クリスマス(ハワード+トニー1歳半)

今日はクリスマス。
店先や家々は華やかなイルミネーションで彩られ、行き交う人々は家路を急いでいた。
それは、NYのスターク邸も例外ではない。庭の木々もそして家の外壁も、これでもかというくらい派手に飾られており、2年前のクリスマスでは見られない光景が広がっていた。
「社長…毎年派手になっていきますね」
家の前に車を停めた運転手は、後部座席で何やらごそごそとしているハワードに声を掛けた。
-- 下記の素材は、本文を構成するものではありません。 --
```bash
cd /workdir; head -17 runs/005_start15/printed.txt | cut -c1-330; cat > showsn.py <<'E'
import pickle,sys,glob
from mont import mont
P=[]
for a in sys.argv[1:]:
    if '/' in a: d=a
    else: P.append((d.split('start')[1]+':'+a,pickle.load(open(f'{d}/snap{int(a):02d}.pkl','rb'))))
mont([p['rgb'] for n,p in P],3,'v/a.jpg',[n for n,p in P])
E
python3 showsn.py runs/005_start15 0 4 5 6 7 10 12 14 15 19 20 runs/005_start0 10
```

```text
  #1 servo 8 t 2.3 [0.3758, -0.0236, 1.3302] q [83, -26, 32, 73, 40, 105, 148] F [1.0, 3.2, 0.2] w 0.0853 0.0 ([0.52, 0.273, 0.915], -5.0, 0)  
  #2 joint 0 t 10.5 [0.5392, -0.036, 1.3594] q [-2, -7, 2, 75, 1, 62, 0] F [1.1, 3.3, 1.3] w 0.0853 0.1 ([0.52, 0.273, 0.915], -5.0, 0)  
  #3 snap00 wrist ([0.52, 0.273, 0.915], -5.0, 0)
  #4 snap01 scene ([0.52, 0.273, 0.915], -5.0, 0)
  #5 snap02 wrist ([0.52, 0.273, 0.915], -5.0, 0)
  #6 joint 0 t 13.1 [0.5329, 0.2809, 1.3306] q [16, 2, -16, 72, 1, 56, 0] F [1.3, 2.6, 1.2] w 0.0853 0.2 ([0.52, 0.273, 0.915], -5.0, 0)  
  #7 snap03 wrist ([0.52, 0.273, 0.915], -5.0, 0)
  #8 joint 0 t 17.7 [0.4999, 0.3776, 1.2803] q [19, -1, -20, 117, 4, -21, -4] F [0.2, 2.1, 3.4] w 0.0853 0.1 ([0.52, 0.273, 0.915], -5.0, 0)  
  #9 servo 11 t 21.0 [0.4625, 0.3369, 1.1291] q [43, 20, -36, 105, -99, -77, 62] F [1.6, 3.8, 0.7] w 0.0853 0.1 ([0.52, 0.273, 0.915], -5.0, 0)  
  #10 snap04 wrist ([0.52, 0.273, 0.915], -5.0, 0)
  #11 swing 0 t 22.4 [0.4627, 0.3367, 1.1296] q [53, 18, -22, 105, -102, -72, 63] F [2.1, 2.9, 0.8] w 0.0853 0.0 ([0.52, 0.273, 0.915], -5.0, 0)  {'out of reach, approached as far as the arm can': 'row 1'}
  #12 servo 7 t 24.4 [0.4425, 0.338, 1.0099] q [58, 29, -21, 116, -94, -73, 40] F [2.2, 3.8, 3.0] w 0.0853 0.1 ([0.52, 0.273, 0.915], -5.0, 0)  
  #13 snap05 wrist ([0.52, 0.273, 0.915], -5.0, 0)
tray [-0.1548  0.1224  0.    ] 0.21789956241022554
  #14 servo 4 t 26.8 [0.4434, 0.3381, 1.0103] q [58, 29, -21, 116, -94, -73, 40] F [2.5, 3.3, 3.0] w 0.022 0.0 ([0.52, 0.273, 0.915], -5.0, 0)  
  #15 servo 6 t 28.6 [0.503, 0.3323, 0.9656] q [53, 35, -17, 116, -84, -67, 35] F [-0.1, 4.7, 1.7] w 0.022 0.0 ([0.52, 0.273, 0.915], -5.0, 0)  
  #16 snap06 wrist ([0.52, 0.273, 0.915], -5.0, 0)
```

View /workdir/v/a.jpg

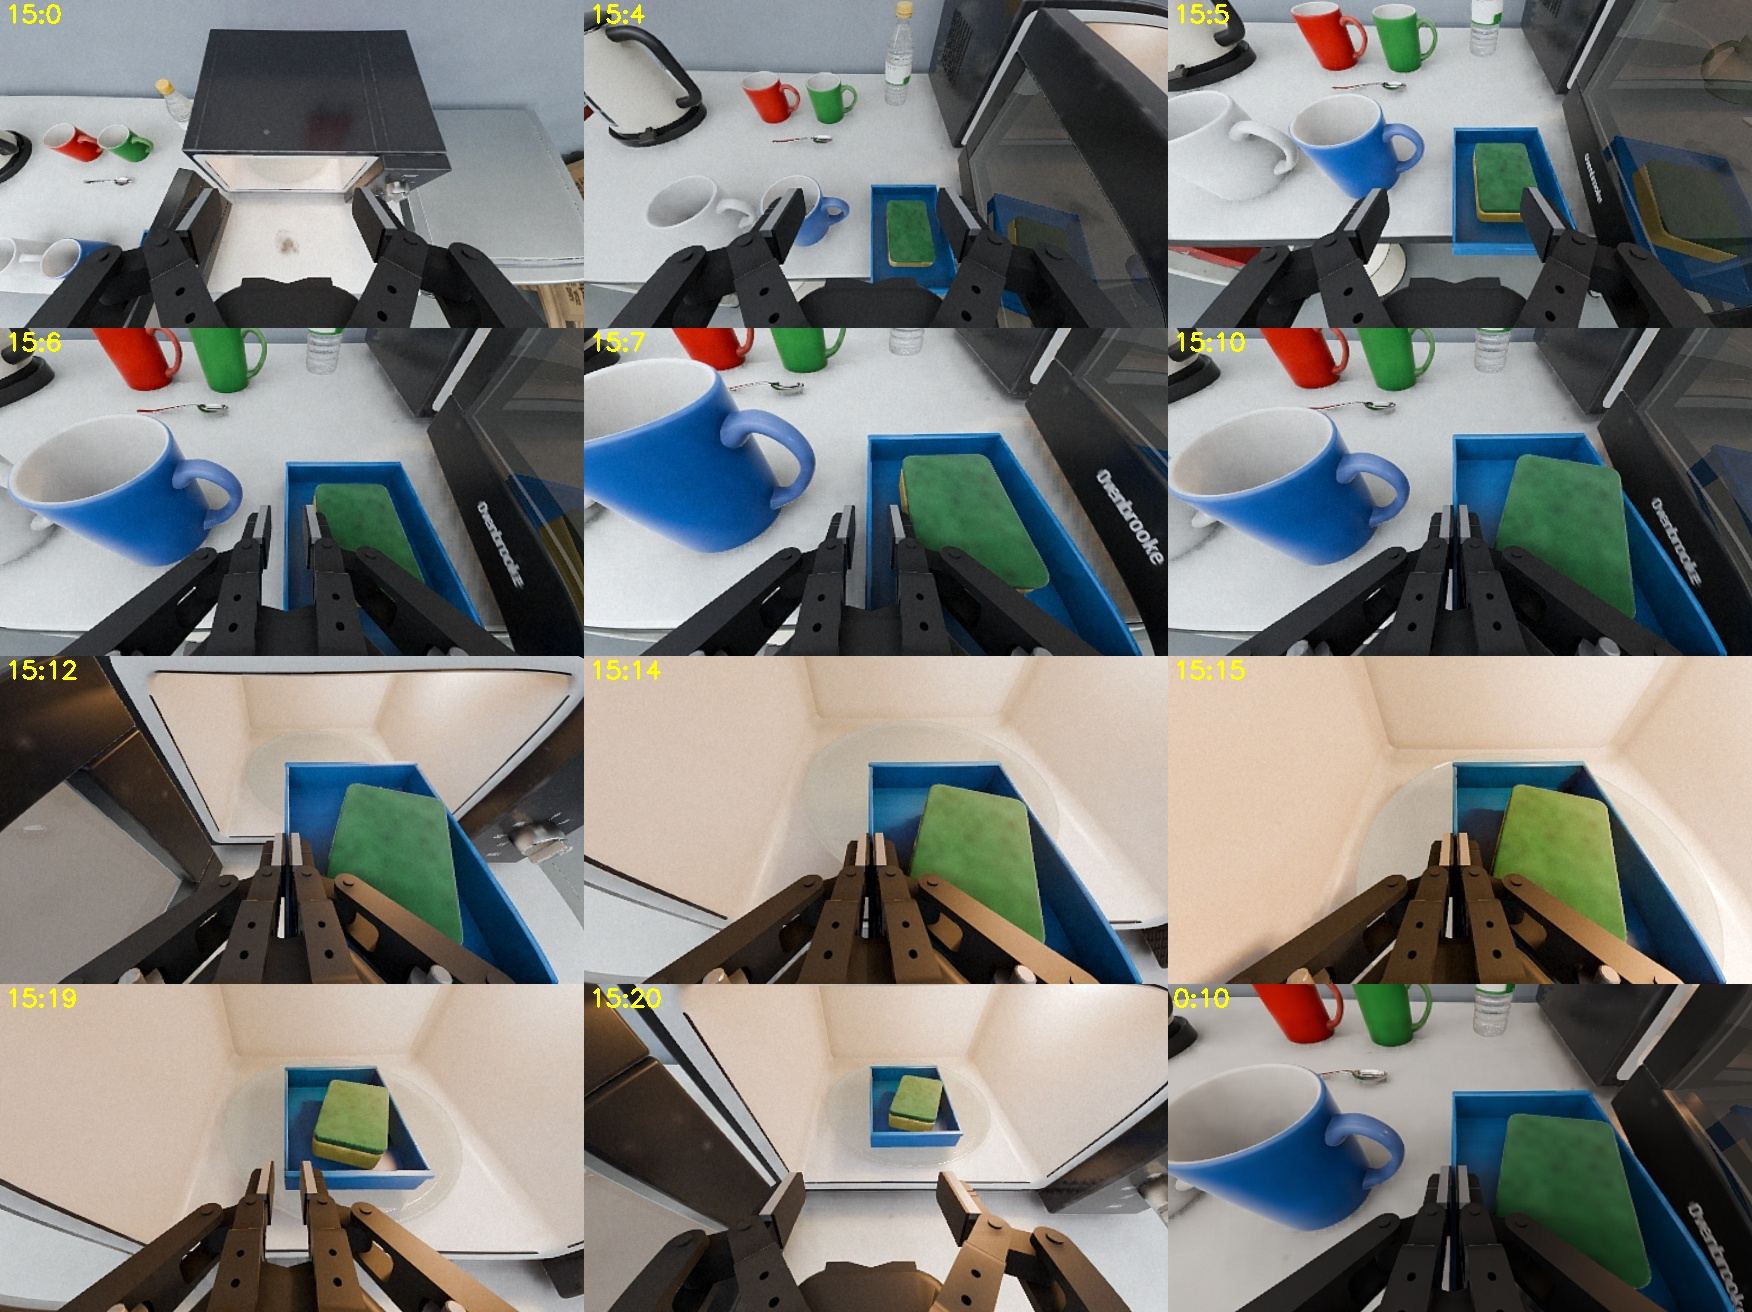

顔を上げたハワードは、隣に置いていた荷物を開封しながら得意げに話し始めた。
「当り前だ。かわいい息子のためだ。去年はまだ分からなかったようだが、今年はこの飾りを見て喜んでいるんだ。来年はもっと…」
だが、運転手が微笑ましい…と笑顔で自分を見つめているのに気づくと、慌てて咳払いをした。

車の中で用意していた服に着替えたハワードは、玄関の前に立つと呼び鈴を押した。ドア横の小窓から覗いていると、小さな息子がよちよちと走ってくるのが見え、深呼吸をするとハワードはドアを開けた。
「トニーくん、メリークリスマス!」
突然現れたサンタクロース。玄関先で仁王立ちしているサンタクロースに驚いたトニーは、足元で立ち止まるとじっと見つめた。
が、彼は気付いてしまった。サンタクロースの正体に…。
「パパ!」
サンタの足元にしがみ付いたトニーは、嬉しそうに声を上げた。これに慌てたのはハワード。こんな完璧な変装なのだ。絶対にバレないと自信満々だったのに…。
「おい、マリア。ばれたぞ!なぜだ?!」
リビングへと繋がるドアの陰で必死で笑いをこらえているマリアに向かってハワードは叫んだ。だが、抱っこしろと文句を言い始めたトニーを抱き上げると、ため息を付きながら真っ赤な帽子を脱ぎ捨てたのだった。